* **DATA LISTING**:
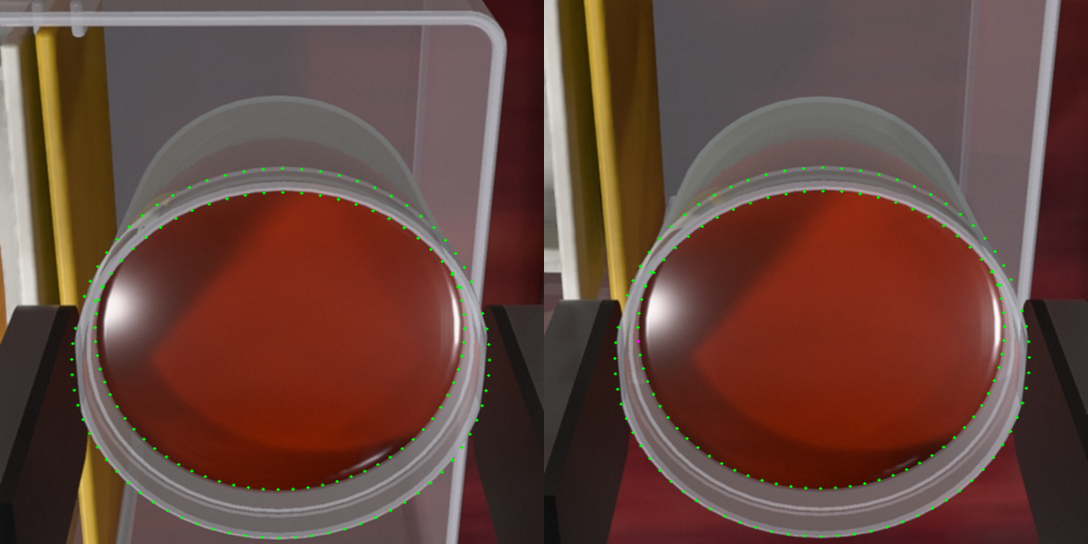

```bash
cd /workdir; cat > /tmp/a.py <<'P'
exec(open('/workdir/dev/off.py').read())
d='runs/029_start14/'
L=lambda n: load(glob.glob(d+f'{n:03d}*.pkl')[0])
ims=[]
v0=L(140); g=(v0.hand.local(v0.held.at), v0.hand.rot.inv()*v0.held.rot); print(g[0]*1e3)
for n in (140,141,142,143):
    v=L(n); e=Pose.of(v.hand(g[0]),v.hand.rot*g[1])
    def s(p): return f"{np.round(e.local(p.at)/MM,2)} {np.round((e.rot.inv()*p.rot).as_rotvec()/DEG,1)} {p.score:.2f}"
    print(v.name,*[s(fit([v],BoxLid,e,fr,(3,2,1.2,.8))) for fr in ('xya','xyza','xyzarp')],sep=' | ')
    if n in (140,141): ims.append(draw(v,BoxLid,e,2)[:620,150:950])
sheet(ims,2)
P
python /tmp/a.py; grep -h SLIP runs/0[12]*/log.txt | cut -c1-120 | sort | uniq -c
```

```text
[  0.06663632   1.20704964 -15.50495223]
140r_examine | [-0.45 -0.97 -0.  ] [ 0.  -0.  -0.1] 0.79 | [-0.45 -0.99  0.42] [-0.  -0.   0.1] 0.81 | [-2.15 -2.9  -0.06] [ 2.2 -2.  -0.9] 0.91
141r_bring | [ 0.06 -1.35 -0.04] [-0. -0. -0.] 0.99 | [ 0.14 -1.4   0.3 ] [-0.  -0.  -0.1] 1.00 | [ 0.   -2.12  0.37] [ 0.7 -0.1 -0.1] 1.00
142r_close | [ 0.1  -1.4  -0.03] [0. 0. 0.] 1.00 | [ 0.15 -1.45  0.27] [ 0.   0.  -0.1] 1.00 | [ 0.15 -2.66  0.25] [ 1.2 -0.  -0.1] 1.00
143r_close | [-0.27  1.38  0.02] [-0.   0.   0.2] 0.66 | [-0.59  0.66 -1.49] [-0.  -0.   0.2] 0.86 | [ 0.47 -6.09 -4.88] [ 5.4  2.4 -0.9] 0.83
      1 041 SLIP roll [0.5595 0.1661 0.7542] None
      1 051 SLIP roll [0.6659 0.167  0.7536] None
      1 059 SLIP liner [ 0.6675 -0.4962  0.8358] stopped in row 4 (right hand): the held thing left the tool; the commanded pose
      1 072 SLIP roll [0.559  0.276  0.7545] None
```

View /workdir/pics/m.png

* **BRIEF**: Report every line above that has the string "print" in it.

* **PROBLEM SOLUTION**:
v0=L(140); g=(v0.hand.local(v0.held.at), v0.hand.rot.inv()*v0.held.rot); print(g[0]*1e3)
    print(v.name,*[s(fit([v],BoxLid,e,fr,(3,2,1.2,.8))) for fr in ('xya','xyza','xyzarp')],sep=' | ')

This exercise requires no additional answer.